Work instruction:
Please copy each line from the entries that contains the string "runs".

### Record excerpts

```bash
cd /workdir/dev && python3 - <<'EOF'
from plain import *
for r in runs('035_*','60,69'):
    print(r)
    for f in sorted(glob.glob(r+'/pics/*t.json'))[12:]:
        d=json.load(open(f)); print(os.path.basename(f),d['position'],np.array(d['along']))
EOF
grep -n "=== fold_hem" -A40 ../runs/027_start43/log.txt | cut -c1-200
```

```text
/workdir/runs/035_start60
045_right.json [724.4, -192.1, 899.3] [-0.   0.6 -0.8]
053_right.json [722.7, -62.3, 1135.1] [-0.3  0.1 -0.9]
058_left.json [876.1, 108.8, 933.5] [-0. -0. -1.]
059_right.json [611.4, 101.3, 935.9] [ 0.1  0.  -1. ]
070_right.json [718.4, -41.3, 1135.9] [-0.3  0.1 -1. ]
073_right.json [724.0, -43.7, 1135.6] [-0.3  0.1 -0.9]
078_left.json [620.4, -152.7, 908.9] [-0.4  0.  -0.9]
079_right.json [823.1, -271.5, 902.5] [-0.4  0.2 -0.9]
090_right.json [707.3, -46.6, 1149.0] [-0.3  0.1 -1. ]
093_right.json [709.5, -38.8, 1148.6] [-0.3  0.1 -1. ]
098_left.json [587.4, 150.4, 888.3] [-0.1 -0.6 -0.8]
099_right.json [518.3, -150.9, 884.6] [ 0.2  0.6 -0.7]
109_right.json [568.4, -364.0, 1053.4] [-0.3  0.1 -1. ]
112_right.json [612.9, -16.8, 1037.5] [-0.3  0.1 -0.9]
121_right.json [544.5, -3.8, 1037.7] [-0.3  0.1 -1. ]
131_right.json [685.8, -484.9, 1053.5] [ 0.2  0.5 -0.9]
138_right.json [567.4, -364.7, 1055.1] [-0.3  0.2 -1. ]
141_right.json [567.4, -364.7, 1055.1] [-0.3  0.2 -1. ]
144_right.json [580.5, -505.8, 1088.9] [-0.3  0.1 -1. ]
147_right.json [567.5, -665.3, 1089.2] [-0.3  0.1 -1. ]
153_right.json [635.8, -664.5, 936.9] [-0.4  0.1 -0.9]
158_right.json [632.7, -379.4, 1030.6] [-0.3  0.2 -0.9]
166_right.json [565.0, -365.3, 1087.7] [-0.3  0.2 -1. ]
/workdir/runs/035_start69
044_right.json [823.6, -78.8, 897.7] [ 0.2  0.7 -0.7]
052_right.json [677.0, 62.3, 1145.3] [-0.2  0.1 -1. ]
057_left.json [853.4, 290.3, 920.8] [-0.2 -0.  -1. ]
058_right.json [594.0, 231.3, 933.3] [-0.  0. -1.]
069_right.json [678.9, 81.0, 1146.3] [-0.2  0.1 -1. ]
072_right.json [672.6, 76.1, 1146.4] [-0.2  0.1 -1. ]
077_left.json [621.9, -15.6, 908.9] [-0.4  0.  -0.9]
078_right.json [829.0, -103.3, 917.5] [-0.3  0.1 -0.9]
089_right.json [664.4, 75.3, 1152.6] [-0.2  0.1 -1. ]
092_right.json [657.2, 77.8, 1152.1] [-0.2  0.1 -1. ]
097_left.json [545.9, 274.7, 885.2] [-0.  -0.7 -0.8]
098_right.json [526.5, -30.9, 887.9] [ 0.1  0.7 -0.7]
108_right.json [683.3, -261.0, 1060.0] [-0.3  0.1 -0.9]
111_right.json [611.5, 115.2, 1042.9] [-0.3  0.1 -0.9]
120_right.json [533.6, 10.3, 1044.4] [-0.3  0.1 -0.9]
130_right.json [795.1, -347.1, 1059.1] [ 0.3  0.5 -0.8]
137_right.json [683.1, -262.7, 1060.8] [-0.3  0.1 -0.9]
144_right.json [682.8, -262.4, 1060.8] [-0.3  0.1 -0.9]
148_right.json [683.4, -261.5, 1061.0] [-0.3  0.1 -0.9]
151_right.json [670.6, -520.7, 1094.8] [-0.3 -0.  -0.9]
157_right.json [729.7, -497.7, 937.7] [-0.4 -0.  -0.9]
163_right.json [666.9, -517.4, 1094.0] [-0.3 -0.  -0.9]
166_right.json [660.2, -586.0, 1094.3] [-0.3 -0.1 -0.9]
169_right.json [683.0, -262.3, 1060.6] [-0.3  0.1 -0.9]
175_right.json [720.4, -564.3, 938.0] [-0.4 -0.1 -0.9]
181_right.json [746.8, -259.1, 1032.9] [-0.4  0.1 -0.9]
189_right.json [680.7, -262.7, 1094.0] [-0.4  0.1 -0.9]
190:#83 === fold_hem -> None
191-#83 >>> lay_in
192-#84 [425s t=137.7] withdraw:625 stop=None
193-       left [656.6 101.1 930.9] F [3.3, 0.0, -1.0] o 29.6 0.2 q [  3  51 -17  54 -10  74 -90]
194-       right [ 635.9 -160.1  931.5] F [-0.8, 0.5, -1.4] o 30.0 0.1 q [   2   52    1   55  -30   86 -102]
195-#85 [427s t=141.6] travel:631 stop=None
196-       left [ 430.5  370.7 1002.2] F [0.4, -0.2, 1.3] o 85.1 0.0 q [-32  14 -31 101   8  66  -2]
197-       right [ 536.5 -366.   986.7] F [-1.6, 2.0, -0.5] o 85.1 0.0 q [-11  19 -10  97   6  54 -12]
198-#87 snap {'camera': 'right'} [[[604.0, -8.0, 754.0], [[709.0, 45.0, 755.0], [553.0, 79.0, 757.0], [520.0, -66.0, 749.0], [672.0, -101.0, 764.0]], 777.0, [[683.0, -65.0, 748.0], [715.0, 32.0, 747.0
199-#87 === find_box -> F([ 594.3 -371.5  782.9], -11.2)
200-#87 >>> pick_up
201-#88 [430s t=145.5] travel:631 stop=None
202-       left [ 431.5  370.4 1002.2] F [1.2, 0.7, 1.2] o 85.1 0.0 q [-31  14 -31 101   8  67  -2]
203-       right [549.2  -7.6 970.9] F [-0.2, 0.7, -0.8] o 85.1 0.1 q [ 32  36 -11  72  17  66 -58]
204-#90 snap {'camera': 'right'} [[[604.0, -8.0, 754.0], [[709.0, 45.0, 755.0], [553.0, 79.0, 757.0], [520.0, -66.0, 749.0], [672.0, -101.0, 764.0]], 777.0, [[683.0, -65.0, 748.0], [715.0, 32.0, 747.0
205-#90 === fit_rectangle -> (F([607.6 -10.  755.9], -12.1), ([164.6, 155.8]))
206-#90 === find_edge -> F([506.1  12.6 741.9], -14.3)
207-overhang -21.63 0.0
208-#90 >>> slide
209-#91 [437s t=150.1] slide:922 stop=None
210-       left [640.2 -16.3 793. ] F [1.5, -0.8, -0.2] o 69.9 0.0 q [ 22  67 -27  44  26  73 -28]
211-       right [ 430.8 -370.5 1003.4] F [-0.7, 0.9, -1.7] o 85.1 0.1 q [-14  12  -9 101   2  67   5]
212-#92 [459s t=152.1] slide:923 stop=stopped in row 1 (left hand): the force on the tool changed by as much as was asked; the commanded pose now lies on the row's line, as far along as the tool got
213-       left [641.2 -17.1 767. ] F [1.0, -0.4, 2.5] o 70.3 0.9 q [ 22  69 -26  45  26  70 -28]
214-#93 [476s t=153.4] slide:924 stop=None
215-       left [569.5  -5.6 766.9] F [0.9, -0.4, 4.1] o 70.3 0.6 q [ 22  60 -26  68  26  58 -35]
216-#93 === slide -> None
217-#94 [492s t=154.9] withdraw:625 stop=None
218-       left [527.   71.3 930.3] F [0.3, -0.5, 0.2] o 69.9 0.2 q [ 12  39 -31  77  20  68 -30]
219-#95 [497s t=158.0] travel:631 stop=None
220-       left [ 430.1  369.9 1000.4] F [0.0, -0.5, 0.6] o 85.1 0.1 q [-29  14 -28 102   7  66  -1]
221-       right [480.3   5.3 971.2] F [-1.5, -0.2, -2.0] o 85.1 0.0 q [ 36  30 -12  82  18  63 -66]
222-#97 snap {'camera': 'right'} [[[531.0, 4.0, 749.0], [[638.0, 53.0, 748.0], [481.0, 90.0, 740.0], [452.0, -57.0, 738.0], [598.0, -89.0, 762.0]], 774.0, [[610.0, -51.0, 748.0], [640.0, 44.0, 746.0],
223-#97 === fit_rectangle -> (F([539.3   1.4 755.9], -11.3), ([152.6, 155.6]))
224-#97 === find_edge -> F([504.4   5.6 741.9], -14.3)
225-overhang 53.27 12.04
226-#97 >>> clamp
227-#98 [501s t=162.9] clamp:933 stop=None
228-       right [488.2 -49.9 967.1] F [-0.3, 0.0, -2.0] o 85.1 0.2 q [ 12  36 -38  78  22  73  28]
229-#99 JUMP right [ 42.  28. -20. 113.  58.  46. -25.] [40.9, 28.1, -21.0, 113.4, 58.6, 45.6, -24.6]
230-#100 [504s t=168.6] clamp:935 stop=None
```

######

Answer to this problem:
for r in runs('035_*','60,69'):
grep -n "=== fold_hem" -A40 ../runs/027_start43/log.txt | cut -c1-200
/workdir/runs/035_start60
/workdir/runs/035_start69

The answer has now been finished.